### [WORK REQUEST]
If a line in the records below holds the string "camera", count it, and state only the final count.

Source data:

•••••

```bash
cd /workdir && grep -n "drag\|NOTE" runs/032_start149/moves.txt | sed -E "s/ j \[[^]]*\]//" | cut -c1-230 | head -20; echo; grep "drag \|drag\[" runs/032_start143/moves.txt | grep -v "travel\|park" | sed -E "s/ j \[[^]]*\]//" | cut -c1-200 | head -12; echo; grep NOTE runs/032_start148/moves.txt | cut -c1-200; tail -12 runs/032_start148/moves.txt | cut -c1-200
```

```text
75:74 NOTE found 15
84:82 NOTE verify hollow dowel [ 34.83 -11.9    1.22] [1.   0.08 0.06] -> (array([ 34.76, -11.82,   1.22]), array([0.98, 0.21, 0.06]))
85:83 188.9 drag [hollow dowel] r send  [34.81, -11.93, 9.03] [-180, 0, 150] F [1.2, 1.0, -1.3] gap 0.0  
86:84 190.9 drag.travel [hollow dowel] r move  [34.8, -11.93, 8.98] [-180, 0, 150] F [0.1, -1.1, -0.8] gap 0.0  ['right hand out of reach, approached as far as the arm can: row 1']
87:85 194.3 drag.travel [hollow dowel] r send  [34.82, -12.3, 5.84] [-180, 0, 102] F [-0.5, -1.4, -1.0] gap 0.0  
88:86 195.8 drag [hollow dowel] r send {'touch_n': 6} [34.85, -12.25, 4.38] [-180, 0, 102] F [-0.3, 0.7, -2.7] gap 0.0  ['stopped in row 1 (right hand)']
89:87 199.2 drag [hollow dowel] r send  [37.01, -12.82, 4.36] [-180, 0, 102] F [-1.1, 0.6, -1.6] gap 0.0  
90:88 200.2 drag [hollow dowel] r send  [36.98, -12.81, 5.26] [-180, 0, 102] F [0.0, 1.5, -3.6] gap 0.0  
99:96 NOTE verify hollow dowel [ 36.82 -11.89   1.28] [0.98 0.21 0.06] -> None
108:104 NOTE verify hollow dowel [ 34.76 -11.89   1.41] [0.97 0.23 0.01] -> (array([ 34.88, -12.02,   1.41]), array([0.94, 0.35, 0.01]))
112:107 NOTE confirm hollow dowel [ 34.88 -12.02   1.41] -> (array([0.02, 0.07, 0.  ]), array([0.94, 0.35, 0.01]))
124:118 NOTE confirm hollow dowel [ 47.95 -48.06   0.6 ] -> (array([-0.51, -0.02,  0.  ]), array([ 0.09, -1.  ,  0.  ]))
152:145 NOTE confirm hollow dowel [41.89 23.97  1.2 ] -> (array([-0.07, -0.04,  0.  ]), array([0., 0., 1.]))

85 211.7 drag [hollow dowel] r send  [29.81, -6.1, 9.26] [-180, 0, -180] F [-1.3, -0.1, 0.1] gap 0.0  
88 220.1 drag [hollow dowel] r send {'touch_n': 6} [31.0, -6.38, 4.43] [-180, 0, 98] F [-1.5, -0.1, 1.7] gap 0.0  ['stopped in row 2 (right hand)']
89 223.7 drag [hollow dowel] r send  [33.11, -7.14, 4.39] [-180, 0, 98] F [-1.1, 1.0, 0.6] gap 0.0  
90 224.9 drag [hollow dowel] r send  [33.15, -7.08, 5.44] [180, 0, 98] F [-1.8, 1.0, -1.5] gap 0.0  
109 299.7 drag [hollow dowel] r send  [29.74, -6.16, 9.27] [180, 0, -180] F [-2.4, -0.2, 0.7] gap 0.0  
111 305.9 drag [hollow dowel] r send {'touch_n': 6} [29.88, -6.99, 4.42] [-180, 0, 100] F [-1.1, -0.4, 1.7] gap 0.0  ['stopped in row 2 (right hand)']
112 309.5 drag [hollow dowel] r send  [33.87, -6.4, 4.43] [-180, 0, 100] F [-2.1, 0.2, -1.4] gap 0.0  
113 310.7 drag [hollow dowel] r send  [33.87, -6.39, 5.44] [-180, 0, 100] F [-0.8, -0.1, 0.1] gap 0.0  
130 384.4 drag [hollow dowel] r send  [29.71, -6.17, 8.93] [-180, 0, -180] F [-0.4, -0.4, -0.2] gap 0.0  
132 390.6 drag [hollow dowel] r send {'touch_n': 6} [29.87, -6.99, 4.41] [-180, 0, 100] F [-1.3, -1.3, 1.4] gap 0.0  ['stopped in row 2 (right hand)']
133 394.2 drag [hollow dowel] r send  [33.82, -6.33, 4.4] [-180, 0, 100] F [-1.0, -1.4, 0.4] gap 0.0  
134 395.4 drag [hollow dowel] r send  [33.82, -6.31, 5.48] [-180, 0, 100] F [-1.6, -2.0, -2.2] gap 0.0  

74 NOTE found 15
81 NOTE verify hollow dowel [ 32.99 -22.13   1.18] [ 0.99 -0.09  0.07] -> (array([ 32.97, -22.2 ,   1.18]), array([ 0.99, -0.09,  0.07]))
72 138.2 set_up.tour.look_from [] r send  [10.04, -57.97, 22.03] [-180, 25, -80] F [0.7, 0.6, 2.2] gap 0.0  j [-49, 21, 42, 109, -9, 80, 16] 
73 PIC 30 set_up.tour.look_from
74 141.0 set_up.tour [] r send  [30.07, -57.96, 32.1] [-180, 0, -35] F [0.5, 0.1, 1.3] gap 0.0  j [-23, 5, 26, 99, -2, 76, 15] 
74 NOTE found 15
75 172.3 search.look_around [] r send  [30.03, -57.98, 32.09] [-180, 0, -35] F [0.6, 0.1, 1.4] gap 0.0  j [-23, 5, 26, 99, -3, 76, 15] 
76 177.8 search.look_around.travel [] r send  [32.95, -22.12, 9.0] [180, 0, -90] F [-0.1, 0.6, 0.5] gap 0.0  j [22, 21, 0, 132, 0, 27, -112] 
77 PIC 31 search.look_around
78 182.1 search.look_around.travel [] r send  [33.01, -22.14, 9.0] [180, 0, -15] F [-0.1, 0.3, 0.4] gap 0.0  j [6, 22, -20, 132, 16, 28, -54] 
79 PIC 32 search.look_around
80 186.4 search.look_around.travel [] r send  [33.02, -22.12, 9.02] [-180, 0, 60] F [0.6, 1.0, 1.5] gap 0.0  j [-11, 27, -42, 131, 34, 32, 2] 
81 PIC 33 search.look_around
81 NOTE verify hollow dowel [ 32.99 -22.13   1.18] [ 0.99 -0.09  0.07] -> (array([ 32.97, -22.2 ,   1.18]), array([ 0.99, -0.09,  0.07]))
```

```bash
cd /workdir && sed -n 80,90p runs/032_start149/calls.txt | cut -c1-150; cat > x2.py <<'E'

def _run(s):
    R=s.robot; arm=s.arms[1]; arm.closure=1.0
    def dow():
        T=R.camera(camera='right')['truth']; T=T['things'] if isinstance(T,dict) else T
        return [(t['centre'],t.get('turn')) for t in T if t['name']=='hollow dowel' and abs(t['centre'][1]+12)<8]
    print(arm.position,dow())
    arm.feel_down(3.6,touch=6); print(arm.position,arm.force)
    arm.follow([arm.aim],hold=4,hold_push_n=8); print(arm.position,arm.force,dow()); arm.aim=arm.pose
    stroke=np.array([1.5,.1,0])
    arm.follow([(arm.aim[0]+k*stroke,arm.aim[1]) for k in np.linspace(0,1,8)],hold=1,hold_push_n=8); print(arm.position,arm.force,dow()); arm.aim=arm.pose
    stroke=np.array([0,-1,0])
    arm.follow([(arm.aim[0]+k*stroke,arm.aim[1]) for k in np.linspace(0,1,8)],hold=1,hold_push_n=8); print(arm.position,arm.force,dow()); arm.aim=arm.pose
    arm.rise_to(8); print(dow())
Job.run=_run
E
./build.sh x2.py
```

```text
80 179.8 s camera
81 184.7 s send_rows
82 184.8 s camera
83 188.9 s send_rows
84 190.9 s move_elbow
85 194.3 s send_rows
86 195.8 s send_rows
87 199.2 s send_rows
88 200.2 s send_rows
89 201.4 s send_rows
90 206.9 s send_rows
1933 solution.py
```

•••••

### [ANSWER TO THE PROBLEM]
3